Baca: Kebobrokan King of The King di Tangerang Terbongkar, 3 Pelaku Ditangkap, Imbalan 3M Cuma Halu
Baca: ASN Karawang Ini Menyesal Gabung di King of The King, Seperti Dicuci Otak, Dijanjikan Uang Miliaran
Baca: 2 Anak Buah Pimpinan King of The King Jadi Tersangka, Lakukan Penipuan Soal Uang Miliaran Rupiah
Nama-nama tokoh nasional seperti Prabowo Subianto disebut-sebut ikut jadi bagian, meski hal ini belum terkonfirmasi.
Tak hanya itu, ayah Megawati Soekarnoputri, mendiang Bung Karno juga disebut jadi bagian.
Namun spanduknya yang dipasang di kawasan Poris sudah ditertibkan oleh Satpol PP karena dianggap potensi meresahkan.
Kompas.com mencoba mengontak orang terdekat dari King of The King, yakni Pimpinan Ketua Umum IMD (Indonesia Mercusuar Dunia) Juanda yang tertera dalam baliho tersebut.
Juanda mengklaim King of The King merupakan Raja Diraja dari semua raja di dunia.
"Itu adalah Raja Diraja, nanti beliau lah yang akan melantik dari seluruh presiden dan raja-raja di seluruh dunia," kata dia saat dihubungi Kompas.com, Senin (27/1/2020).
King of The King yang sering dipanggil Mister Dony Pedro itu disebut-sebut menjabat sebagai Presiden UBS dan memiliki kekayaan Rp 60 ribu triliun di bank tersebut.
Juanda mengatakan, kekayaan tersebut merupakan aset yang ditinggalkan Soekarno dan resmi diserahkan kepada King of The King.
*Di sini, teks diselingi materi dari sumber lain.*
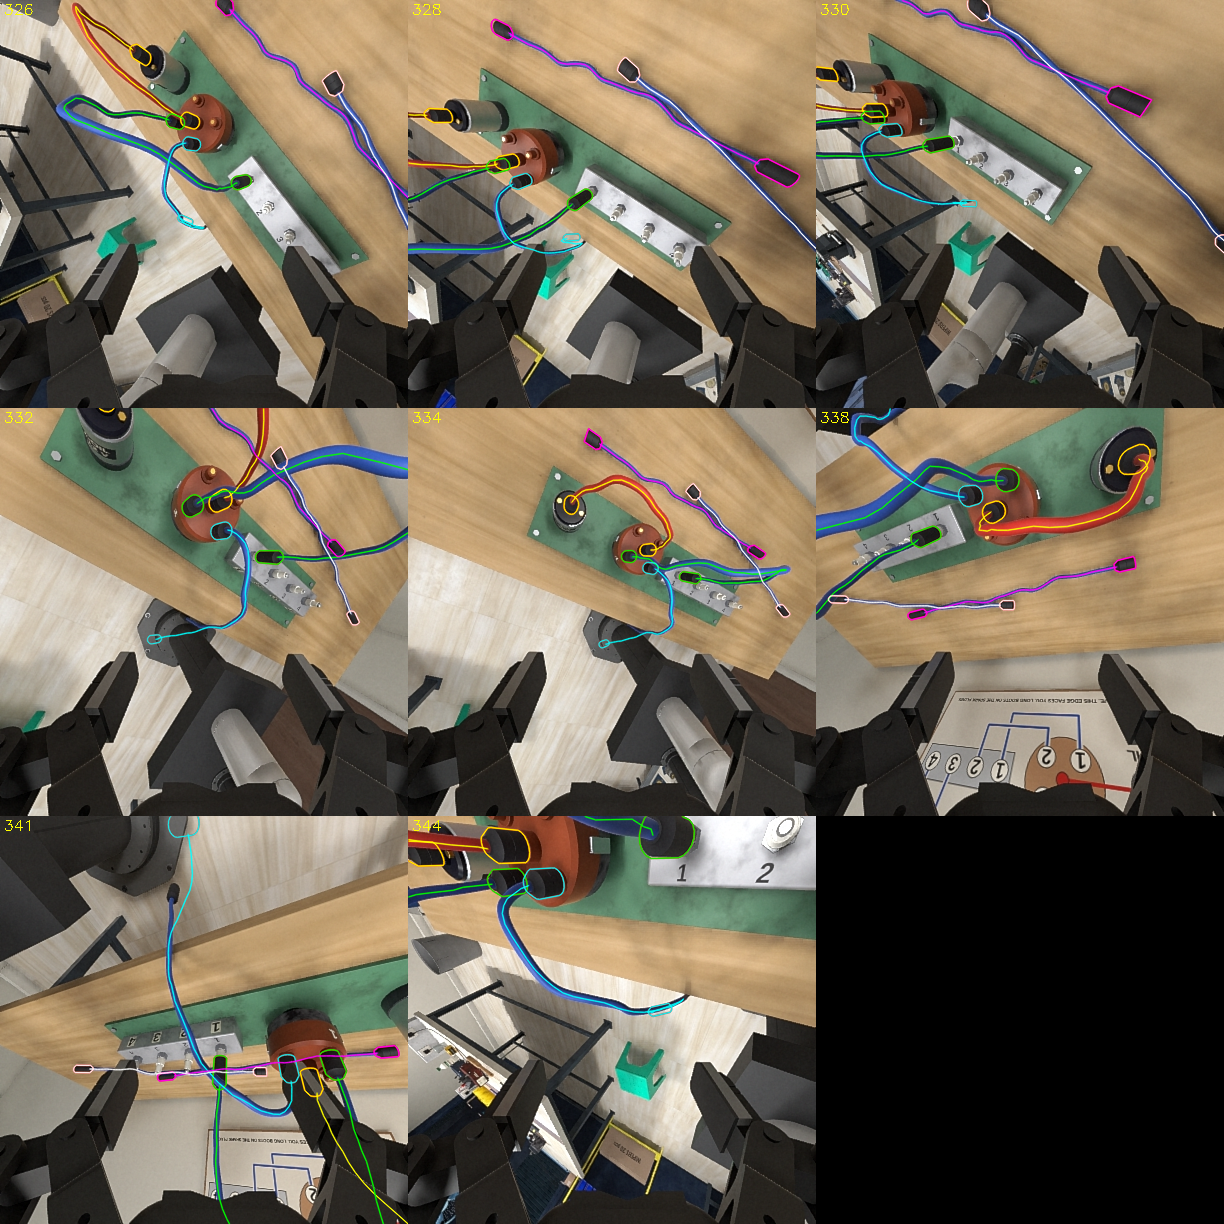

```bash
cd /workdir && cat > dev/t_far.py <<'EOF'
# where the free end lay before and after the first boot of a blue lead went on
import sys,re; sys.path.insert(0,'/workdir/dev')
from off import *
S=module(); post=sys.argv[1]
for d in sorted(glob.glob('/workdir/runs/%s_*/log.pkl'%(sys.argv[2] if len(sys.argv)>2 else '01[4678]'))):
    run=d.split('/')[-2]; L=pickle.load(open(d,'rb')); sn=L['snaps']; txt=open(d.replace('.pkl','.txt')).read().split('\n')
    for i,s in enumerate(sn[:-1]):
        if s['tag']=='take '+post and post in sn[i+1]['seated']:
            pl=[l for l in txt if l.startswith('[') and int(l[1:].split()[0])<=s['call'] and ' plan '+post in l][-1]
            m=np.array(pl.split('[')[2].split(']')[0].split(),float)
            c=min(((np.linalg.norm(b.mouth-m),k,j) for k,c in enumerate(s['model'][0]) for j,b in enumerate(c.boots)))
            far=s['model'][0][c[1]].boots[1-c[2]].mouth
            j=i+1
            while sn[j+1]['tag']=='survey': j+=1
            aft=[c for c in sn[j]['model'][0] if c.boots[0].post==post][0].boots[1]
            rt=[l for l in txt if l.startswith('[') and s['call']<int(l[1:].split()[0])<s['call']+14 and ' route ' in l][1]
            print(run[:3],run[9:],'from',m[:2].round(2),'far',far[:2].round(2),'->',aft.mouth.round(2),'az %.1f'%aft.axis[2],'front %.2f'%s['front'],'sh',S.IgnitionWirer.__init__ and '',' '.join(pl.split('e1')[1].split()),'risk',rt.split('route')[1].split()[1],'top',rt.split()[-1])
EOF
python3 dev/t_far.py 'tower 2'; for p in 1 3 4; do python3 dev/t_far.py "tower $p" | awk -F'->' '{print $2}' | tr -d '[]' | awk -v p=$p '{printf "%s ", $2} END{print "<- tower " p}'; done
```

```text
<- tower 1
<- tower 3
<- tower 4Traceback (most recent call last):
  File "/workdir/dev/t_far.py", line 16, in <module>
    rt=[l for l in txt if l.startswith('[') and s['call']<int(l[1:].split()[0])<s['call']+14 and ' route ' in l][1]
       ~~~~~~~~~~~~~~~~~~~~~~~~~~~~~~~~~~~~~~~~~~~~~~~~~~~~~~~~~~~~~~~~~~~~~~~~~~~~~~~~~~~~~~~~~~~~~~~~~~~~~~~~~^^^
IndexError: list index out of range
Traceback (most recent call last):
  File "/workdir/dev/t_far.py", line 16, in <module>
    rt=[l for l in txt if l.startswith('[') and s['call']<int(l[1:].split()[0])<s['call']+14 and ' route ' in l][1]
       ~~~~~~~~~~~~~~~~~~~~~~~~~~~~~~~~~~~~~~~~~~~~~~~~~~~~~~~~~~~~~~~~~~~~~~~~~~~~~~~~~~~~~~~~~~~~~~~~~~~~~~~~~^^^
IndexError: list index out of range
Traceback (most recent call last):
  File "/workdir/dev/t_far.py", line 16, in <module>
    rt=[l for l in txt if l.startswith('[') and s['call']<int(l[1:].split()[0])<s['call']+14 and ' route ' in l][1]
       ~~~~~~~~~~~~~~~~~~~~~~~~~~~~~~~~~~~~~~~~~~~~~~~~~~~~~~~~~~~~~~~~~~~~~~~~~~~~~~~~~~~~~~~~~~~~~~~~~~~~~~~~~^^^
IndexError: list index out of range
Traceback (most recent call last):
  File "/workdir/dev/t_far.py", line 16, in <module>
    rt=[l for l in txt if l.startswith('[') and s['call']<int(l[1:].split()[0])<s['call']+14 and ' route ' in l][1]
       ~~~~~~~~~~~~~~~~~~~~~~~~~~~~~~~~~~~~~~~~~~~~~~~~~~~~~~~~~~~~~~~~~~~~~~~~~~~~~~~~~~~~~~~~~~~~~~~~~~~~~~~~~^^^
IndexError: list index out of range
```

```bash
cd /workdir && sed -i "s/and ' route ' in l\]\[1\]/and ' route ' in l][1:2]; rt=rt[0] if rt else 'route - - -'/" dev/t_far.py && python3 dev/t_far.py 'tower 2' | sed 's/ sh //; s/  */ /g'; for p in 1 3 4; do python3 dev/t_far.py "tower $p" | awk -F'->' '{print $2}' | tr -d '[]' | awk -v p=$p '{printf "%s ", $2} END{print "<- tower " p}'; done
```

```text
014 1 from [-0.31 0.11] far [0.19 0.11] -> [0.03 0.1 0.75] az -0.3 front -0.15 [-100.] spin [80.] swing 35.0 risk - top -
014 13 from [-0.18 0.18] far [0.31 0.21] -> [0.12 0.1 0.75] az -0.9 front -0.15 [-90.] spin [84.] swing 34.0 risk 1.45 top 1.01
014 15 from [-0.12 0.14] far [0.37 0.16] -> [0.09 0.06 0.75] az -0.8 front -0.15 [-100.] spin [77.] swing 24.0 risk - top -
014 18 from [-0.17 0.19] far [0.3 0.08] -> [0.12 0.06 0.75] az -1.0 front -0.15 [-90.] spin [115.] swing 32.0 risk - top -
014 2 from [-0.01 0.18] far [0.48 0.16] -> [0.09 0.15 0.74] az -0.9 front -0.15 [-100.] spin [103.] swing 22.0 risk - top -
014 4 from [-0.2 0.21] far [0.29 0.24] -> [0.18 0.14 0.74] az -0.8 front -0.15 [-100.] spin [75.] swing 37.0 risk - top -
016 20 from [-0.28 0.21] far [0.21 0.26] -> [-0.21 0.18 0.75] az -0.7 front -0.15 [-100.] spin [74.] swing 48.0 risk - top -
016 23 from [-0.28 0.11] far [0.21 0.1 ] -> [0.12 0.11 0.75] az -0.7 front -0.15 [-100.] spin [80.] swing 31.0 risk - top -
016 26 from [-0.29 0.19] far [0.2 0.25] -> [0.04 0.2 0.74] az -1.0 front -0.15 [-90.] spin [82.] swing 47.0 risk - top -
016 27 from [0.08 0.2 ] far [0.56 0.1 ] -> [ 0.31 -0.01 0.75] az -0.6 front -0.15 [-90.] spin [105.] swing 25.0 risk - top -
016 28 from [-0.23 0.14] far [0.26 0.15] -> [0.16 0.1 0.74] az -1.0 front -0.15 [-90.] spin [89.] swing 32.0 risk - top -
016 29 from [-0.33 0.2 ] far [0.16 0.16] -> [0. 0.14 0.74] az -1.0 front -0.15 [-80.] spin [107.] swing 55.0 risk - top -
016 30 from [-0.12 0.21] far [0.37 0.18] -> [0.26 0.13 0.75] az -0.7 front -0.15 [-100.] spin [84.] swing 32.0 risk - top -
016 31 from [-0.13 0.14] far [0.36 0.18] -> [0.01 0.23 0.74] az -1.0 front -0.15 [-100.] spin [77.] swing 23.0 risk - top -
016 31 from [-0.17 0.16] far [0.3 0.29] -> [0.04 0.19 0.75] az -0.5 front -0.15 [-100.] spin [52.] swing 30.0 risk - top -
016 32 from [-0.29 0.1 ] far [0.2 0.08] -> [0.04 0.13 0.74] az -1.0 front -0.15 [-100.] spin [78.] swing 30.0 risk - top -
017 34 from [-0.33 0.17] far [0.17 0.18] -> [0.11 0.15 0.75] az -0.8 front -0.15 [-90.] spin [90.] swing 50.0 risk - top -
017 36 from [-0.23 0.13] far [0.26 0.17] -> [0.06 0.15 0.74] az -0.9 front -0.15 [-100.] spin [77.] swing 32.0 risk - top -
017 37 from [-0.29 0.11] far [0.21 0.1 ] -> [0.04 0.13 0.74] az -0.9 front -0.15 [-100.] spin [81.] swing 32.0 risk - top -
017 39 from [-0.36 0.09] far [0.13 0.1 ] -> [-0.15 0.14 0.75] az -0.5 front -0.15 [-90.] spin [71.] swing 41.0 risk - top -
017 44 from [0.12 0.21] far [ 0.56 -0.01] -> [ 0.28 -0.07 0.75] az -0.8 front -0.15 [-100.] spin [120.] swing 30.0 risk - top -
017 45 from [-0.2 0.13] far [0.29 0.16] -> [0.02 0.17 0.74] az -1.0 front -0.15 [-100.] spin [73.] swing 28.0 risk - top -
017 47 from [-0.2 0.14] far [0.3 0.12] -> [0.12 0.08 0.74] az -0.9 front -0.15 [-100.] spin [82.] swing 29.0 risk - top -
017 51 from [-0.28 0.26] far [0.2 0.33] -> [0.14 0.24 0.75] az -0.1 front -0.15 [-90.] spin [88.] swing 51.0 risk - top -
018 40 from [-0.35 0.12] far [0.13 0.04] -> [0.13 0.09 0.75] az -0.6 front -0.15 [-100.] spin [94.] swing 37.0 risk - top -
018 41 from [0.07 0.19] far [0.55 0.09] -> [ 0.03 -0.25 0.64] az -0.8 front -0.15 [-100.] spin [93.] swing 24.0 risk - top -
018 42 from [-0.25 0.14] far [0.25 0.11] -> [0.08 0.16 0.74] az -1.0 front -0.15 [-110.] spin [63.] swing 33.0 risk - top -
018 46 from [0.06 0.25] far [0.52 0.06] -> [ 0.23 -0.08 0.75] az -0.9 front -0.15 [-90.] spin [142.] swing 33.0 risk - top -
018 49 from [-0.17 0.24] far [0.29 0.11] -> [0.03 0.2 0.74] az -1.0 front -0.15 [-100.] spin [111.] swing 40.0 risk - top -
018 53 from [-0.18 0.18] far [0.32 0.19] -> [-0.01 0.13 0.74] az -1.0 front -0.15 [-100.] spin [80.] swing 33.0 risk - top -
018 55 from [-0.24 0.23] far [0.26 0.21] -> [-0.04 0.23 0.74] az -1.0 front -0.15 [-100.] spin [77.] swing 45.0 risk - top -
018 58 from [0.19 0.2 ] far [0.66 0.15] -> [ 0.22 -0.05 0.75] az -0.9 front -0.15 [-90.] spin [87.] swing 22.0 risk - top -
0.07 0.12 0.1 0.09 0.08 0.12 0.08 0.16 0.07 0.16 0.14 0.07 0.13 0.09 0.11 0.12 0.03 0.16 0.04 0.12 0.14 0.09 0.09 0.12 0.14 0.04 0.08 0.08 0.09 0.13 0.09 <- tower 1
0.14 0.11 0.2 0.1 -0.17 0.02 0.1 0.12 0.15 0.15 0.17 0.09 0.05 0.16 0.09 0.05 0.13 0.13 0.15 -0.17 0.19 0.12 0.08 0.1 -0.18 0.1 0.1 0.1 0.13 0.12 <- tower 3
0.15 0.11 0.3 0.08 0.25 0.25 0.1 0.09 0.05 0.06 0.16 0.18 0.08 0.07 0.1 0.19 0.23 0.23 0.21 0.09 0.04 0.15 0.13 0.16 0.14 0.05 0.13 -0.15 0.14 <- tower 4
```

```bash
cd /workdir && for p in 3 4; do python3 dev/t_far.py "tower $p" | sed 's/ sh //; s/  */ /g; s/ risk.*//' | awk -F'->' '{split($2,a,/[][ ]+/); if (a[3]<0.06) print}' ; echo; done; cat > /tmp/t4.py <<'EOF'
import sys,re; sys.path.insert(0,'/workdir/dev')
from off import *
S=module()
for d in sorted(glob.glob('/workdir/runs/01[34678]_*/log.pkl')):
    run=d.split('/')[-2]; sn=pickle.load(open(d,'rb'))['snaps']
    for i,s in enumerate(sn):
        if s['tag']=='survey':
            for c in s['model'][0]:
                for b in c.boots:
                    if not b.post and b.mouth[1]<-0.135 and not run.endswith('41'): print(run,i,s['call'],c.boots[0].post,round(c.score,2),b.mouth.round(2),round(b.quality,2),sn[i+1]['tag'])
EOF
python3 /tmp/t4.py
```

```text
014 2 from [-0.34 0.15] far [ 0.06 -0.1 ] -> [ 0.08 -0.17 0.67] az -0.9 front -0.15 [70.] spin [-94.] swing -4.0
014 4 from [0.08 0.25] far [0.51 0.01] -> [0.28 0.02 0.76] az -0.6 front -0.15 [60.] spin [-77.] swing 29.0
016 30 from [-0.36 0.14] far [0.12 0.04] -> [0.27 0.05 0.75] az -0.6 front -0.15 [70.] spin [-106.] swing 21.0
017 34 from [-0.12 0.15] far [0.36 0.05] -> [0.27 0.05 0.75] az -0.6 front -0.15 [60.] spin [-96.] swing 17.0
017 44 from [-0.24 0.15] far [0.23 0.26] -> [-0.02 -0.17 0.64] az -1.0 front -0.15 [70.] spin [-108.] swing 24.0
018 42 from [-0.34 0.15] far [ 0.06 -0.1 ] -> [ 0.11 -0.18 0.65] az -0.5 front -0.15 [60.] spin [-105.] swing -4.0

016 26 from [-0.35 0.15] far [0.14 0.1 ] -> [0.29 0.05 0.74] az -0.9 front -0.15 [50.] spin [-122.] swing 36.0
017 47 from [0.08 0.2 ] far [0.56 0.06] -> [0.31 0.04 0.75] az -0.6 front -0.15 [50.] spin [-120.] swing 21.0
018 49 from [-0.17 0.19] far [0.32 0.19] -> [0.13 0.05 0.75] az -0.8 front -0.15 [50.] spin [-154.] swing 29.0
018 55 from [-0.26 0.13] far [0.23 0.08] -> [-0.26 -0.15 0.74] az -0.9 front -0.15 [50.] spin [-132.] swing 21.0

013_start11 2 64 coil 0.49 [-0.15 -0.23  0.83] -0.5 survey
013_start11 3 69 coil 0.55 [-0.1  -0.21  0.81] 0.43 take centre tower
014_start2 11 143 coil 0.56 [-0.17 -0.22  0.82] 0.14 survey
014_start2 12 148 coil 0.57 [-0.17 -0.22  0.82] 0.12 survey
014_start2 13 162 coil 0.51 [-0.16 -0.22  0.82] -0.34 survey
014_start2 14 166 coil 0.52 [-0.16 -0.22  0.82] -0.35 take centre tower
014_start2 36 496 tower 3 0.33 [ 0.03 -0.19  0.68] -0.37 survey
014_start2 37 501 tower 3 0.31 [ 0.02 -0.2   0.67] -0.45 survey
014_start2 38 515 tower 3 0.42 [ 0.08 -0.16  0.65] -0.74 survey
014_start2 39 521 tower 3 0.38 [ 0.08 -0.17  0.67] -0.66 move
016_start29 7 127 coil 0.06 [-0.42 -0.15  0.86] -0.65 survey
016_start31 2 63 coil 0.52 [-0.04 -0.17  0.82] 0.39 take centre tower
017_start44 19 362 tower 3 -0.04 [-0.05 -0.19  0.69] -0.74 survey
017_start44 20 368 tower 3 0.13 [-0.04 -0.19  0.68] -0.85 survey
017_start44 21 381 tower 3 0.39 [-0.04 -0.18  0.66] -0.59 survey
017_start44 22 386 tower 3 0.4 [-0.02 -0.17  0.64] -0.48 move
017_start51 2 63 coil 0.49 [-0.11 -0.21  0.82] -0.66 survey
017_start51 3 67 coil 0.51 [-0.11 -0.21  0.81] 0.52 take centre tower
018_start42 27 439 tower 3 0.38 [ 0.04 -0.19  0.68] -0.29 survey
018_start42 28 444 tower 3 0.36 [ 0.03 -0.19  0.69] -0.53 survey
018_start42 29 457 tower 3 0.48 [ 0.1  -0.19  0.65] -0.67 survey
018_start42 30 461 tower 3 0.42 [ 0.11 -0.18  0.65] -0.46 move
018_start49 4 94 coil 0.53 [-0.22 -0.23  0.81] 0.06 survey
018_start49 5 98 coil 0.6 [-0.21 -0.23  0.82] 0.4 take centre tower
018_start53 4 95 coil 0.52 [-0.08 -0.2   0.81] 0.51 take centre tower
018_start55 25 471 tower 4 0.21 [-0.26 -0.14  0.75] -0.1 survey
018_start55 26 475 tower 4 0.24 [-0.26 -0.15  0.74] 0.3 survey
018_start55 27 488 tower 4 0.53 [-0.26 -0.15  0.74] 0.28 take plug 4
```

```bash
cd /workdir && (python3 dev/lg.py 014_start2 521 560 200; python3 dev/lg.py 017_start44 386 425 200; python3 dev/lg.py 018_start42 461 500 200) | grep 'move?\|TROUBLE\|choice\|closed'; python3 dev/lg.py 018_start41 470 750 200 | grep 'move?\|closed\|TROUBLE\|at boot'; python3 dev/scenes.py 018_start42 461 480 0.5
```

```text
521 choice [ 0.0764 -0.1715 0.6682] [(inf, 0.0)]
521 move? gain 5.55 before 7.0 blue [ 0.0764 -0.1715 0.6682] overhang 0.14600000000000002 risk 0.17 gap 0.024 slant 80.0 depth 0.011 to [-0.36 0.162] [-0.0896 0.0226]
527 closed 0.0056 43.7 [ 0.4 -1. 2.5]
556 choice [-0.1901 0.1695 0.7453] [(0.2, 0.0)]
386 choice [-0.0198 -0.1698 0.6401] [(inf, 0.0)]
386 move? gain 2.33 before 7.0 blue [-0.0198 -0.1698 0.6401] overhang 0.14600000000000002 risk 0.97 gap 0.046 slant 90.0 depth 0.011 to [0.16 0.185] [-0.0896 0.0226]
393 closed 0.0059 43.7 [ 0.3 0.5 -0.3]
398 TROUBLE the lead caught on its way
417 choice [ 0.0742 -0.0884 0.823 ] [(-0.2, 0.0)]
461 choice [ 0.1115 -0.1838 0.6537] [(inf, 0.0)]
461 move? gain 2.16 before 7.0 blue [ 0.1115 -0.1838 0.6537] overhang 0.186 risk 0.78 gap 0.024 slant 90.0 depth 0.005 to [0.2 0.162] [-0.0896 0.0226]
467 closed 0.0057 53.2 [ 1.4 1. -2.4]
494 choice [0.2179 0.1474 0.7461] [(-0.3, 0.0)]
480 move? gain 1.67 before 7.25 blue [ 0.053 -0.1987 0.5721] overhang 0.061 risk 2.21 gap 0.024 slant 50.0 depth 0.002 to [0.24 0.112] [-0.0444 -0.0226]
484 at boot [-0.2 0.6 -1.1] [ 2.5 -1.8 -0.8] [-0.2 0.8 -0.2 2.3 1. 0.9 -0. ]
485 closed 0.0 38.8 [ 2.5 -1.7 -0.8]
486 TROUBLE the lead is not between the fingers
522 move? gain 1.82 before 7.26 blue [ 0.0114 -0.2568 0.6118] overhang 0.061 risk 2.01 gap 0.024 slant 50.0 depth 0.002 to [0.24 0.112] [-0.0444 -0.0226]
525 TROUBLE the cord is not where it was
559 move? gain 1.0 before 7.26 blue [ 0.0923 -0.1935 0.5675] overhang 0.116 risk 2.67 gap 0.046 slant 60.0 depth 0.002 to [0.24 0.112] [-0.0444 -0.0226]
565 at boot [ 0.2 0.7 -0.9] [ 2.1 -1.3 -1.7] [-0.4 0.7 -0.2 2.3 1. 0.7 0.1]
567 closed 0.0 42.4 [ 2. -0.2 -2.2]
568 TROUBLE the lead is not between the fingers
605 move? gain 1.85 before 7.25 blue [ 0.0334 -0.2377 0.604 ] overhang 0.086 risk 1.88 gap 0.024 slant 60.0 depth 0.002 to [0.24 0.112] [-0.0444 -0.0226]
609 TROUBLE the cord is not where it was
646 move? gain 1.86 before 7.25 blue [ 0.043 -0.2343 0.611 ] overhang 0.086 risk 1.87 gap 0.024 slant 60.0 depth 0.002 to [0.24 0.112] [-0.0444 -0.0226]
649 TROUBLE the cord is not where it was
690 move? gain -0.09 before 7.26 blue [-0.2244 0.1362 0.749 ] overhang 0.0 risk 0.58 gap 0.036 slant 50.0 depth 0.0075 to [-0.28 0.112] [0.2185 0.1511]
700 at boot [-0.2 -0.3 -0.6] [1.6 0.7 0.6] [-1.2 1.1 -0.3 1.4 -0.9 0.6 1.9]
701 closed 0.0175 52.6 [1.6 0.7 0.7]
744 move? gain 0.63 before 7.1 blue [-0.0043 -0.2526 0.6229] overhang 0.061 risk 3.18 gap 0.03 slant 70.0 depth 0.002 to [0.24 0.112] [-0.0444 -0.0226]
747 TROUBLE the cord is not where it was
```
Ada beberapa surat yang diklaim merupakan surat aset peninggalan Soekarno di Bank Swiss.
Dia mengatakan kekayaan tersebut nantinya akan diambil untuk 3 hal utama.
Dia juga menyebut-nyebut Prabowo Subianto sebagai bagian dari King of The King yang akan bertugas membeli alutsista berupa 3.000 pesawat tempur buatan Eropa.
"Itu akan diinikan (dikerjakan) Pak Prabowo nanti," kata dia.
Kerajaan yang berada di Bandung, Jawa Barat tersebut juga mengaku memiliki Surat Perintah Sebelas Maret (Supersemar) yang asli sebagai bukti perintah Soekarno yang melimpahkan peninggalannya ke Mr Dony Pedro.
Itu juga yang menjadi alasan pemisahan aset Soekarno kata Juanda, yang diserahkan ke Mr Dony Pedro akan diambil dari Bank Swiss pada Maret 2020 mendatang.
"Rp 60.000 akan turun ke BI (Bank Indonesia)," kata dia.
Fenomena Kerajaan Fiktif, antara Motif Uang dan Masyarakat yang Tak Rasional
Fenomena kerajaan fiktif terus bermunculan.
Setelah Keraton Agung Sejagat di Purworejo, beberapa waktu lalu sempat muncul kerajaan lain, yakni Sunda Empire di Bandung.
Belakangan, media sosial Youtube kembali diramaikan dengan keberadaan Negara Rakyat Nusantara yang mengusulkan agar Negara Kesatuan Republik Indonesia (NKRI) dibubarkan.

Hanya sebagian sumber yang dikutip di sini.